We live in a world today where 90 percent of companies compete solely based on the customer experience. This certainly includes organizations in hospitality, where delivering a memorable guest experience has never been more crucial. In today’s ultra-competitive market, managers are quick to adopt newer technologies and bolder service strategies to create out-of-the-box experiences that guests will always remember. For many leaders in this industry, it’s all about pushing the envelope.
While I agree that innovation is key within every industry for it to grow, adapt and thrive, I also believe that the only way to deliver a truly unmatched guest experience is to understand where guests’ priorities lie. If your investments and efforts aren’t in perfect alignment with what your guests truly value, then you’re missing the mark.
So, in today’s ever-evolving world, just how much have guest expectations really changed? Research shows that:
-Most common among online guest reviews is that guests love when staff members remember their name during their stay (especially when names are remembered from a previous stay)
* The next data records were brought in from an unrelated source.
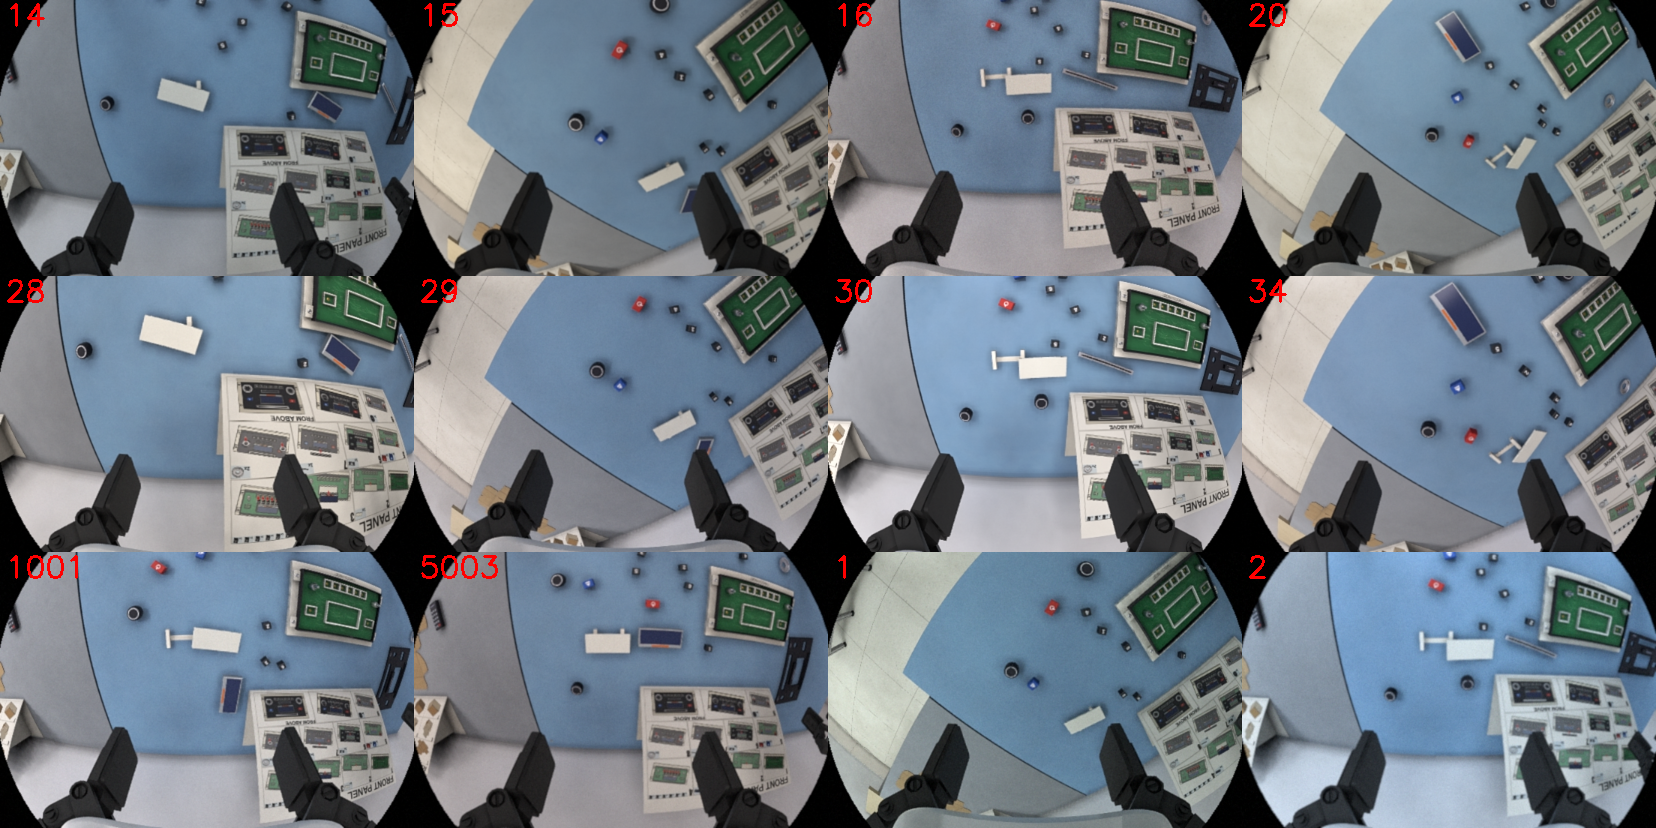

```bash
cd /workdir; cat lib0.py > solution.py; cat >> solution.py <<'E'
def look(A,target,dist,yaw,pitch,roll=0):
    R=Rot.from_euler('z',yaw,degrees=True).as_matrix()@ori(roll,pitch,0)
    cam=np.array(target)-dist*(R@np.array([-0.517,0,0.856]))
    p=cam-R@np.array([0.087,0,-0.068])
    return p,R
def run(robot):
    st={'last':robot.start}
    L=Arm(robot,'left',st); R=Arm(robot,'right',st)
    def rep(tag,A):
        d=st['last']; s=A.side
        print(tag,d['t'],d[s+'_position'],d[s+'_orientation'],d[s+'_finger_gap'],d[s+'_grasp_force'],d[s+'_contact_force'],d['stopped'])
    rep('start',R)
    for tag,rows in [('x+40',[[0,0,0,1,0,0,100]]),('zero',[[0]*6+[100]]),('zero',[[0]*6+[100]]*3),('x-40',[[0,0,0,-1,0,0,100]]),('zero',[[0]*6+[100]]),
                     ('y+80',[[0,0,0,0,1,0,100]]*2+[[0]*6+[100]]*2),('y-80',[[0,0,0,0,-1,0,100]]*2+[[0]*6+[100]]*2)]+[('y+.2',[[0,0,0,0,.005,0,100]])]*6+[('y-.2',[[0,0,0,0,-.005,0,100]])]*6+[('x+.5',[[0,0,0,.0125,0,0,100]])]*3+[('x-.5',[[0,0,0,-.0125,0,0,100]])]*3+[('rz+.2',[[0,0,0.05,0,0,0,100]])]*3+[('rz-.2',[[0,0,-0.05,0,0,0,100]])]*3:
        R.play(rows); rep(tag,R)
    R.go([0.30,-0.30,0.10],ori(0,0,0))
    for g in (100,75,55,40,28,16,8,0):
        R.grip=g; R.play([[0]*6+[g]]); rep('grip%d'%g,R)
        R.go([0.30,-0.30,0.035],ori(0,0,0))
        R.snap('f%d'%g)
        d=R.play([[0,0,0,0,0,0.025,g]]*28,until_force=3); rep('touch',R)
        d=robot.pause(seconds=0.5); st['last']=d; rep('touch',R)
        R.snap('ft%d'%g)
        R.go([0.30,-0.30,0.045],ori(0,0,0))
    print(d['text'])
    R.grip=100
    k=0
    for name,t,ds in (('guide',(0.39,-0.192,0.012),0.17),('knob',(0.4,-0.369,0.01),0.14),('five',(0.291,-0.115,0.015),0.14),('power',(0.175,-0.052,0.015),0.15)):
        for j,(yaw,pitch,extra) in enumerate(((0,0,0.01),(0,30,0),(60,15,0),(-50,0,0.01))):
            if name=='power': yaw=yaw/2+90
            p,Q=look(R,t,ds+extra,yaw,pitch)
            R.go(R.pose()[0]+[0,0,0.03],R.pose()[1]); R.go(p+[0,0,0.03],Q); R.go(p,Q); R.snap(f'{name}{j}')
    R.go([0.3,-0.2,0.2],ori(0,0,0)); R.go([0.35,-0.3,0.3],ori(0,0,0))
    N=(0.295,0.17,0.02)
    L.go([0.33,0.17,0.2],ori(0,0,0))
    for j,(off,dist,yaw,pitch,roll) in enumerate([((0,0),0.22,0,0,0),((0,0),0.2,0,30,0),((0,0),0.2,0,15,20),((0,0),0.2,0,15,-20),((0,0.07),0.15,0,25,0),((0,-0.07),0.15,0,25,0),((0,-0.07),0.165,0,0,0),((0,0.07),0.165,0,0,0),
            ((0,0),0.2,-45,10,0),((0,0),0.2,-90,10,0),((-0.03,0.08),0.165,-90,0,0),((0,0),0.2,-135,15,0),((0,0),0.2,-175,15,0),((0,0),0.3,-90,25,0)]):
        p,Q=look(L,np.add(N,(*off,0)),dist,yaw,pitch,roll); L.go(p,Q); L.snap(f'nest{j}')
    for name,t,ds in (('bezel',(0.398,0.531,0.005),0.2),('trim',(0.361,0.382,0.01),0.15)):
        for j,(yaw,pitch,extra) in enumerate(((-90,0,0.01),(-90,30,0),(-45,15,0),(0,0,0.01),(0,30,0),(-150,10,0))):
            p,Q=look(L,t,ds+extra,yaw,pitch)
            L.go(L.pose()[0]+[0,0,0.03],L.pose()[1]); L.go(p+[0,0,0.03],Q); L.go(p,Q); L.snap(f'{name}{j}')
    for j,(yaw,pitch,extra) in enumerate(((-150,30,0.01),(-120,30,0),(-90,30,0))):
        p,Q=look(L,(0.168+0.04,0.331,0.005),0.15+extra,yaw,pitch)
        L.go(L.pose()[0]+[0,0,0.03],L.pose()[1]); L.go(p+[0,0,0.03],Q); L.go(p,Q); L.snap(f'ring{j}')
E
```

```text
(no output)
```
-A common complaint among guest reviews involves the hours and availability of complimentary breakfasts
-Bed, bathroom and general location are the most mentioned factors when it comes to the overall guest experience
-The No. 1 must-have amenity for guests today is a comfortable bed
-Price still tops amenities as the biggest influencer of guests’ choice of hotel
Breakfast, a comfy bed, room cleanliness…perhaps delivering an amazing guest experience isn’t as complicated as it’s made out to be.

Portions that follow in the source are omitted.